A new artificial bee colony algorithm to solve the multiple sequence alignment problem


ÖZTÜRK C., Aslan S.

INTERNATIONAL JOURNAL OF DATA MINING AND BIOINFORMATICS, cilt.14, sa.4, ss.332-353, 2016 (SCI-Expanded) identifier identifier

  • Yayın Türü: Makale / Tam Makale
  • Cilt numarası: 14 Sayı: 4
  • Basım Tarihi: 2016
  • Doi Numarası: 10.1504/ijdmb.2016.075823
  • Dergi Adı: INTERNATIONAL JOURNAL OF DATA MINING AND BIOINFORMATICS
  • Derginin Tarandığı İndeksler: Science Citation Index Expanded (SCI-EXPANDED), Scopus
  • Sayfa Sayıları: ss.332-353
  • Anahtar Kelimeler: bioinformatics, multiple sequence alignment, swarm intelligence, artificial bee colony algorithm, GENETIC ALGORITHM, CLASSIFICATION, OPTIMIZATION, SELECTION, COFFEE
  • Erciyes Üniversitesi Adresli: Evet

Özet

Aligning three or more sequences simultaneously is one of the most challenging problems in bioinformatics. In this paper, a new Artificial Bee Colony algorithm (ABC-Aligner) is proposed to solve multiple sequence alignment.
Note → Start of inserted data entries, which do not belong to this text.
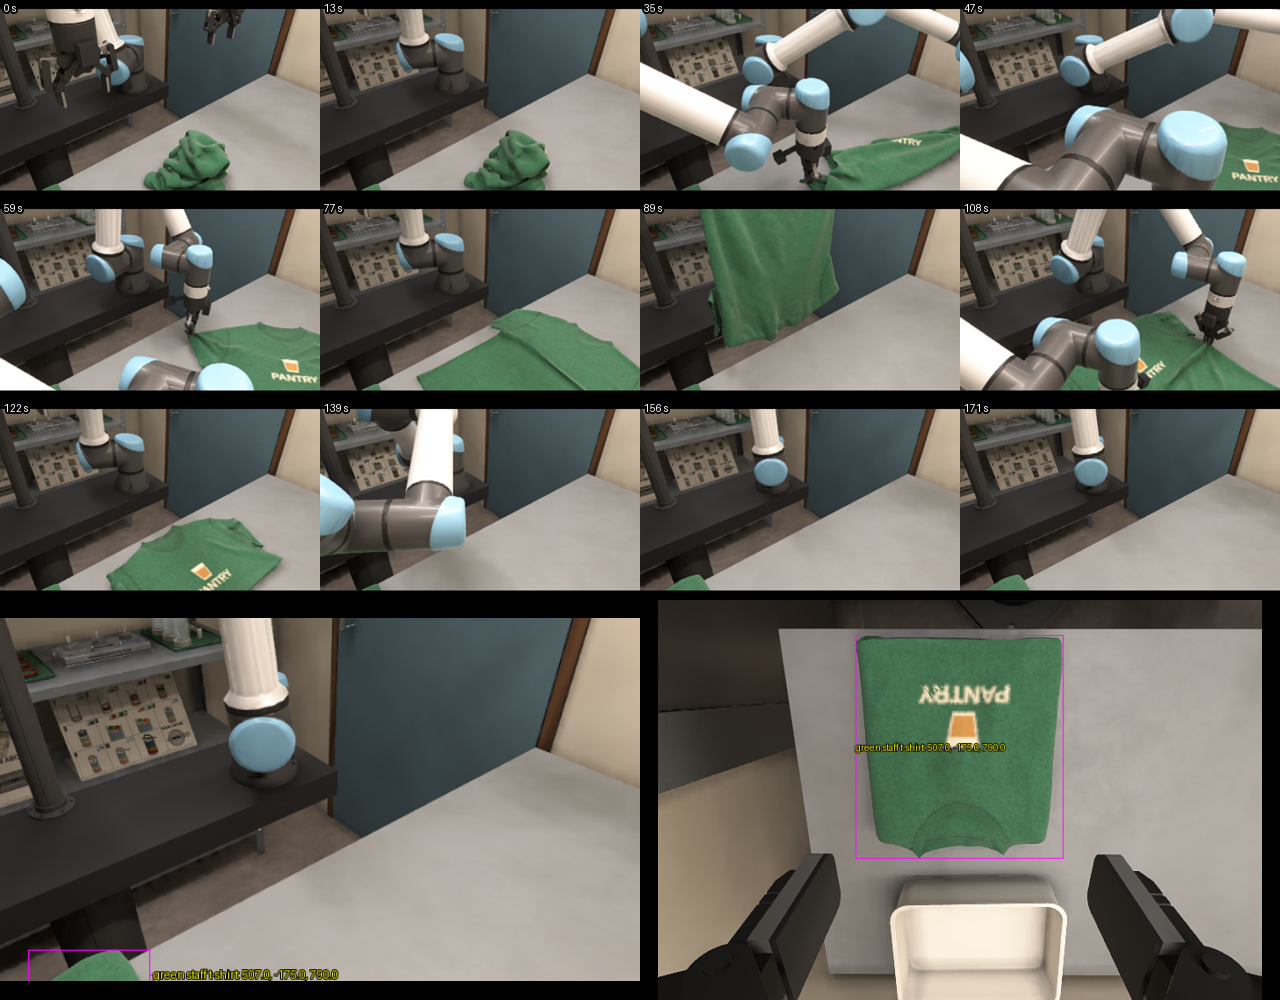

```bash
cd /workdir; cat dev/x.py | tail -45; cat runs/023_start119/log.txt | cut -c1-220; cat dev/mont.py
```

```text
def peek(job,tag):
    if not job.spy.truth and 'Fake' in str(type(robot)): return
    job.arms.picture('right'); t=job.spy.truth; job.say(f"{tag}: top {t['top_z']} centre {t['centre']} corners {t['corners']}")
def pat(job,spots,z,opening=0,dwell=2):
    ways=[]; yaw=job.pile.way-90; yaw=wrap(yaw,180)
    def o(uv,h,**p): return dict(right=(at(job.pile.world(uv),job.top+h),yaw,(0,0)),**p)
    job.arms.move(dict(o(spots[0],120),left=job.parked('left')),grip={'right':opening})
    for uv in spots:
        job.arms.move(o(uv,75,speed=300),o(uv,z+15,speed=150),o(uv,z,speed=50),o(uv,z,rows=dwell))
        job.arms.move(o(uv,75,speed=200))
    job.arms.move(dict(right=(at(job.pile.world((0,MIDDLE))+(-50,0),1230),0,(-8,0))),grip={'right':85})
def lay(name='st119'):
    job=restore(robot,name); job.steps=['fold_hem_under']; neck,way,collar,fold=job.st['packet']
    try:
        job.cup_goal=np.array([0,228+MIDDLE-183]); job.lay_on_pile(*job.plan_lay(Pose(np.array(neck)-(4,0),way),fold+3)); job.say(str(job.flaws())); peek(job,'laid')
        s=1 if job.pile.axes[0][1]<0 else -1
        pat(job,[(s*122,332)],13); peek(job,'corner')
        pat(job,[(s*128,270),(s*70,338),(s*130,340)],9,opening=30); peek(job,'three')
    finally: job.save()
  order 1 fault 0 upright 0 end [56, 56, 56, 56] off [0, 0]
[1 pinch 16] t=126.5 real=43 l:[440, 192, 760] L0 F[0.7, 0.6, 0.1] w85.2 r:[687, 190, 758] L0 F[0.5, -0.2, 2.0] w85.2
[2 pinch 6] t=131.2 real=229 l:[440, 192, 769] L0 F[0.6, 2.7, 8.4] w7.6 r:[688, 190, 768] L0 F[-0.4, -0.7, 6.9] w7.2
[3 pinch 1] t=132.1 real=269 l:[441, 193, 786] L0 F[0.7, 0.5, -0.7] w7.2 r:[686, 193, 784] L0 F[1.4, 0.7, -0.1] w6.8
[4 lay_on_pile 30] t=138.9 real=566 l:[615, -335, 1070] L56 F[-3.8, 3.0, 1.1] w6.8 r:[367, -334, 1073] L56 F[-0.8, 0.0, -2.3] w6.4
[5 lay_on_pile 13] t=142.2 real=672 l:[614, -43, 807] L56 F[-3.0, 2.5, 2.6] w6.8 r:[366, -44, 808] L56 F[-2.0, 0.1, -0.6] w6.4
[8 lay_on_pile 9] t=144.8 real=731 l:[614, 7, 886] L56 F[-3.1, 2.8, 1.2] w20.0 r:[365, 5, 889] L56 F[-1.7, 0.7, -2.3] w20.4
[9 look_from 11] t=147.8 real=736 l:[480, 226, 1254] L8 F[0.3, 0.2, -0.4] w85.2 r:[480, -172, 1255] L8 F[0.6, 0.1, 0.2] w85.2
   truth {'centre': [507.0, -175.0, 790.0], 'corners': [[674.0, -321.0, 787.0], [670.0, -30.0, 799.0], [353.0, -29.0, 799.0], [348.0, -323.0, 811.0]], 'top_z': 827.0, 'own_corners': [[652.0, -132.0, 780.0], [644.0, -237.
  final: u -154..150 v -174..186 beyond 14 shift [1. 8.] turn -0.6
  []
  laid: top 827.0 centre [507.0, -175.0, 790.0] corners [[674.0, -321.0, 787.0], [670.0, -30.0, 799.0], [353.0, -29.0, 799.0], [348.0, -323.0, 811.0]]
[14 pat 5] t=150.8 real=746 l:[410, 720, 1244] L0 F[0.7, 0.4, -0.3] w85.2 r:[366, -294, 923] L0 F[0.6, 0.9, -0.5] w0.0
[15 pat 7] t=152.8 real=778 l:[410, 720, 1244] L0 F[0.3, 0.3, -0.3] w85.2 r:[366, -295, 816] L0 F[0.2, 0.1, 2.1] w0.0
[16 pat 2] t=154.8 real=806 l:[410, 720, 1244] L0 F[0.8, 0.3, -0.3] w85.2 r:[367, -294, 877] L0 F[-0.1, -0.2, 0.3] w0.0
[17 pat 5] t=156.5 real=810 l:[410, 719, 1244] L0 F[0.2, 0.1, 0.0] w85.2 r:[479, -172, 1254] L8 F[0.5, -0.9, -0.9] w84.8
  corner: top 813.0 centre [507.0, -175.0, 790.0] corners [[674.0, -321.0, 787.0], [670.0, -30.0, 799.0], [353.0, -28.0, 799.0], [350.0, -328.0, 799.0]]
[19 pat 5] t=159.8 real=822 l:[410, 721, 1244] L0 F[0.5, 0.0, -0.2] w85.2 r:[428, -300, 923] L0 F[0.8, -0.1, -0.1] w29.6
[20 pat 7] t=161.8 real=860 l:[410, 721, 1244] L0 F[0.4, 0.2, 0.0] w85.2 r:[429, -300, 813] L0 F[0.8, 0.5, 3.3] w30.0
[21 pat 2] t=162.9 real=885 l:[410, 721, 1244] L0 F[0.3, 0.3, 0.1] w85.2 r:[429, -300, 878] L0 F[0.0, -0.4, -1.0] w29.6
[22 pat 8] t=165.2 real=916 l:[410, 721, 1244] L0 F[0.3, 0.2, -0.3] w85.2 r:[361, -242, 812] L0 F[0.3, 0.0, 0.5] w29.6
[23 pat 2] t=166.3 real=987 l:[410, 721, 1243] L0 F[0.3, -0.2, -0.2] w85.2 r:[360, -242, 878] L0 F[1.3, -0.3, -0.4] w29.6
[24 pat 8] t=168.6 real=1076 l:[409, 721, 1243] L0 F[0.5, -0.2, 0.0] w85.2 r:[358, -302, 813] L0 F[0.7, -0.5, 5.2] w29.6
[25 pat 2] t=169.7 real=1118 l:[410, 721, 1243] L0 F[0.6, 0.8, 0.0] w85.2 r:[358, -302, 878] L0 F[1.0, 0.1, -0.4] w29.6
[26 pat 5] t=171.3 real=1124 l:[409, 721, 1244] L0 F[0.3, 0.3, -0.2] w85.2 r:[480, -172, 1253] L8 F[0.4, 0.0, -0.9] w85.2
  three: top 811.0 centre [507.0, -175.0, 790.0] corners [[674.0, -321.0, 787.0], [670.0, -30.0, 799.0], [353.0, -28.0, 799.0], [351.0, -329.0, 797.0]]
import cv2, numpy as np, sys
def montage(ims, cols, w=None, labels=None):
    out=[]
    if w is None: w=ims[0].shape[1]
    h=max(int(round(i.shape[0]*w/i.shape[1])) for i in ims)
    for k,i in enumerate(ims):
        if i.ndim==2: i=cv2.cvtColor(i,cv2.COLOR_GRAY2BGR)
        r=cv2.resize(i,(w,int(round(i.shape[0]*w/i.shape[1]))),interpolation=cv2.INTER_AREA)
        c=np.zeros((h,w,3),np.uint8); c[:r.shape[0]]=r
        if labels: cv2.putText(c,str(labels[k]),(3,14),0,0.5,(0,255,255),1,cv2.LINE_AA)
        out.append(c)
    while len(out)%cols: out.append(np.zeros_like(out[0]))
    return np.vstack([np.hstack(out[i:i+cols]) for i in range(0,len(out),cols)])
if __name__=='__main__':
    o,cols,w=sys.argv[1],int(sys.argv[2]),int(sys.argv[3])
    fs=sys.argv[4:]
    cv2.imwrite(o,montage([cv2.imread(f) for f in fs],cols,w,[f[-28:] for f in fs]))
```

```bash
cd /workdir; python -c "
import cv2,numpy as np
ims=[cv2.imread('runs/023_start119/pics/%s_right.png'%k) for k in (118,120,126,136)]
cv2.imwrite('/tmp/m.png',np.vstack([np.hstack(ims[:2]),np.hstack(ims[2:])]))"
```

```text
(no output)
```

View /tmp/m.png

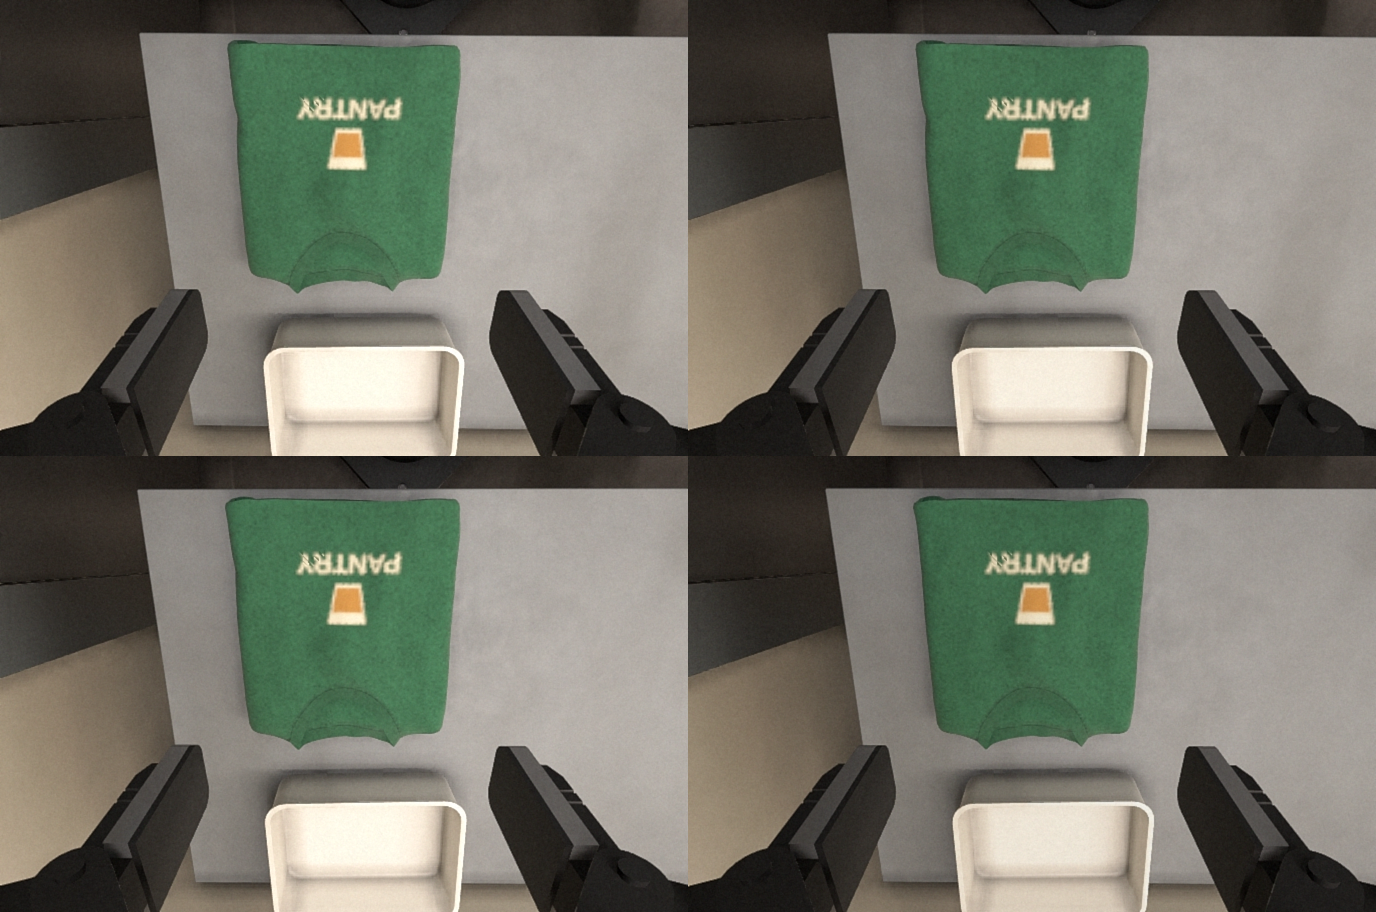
Multiple alignments obtained from ABC-Aligner are compared in terms of the SPS, COFFEE and standard SP scores with Particle Swarm Optimisation (PSO), Genetic Algorithm (GA) and basic Artificial Bee Colony (ABC) algorithm; with Sequence Alignment by Genetic Algorithm (SAGA) and CLUSTALX software packages; and with nine well-known alignment tools including CLUSTALW, CLUSTAL OMEGA, DIALIGN-TX, MAFFT, MUSCLE, POA, Probalign, Probcons and T-COFFEE, over the sequences extracted from the BAliBASE 1.0, 3D_ali and BAliBASE 3.0 benchmark datasets, respectively. From the simulation results, it is concluded that proposed ABC-Aligner algorithm outperforms the other population-based meta-heuristics and obtains very close or better scores than software packages used in the experiments without requiring any a priori information or applying complex procedures.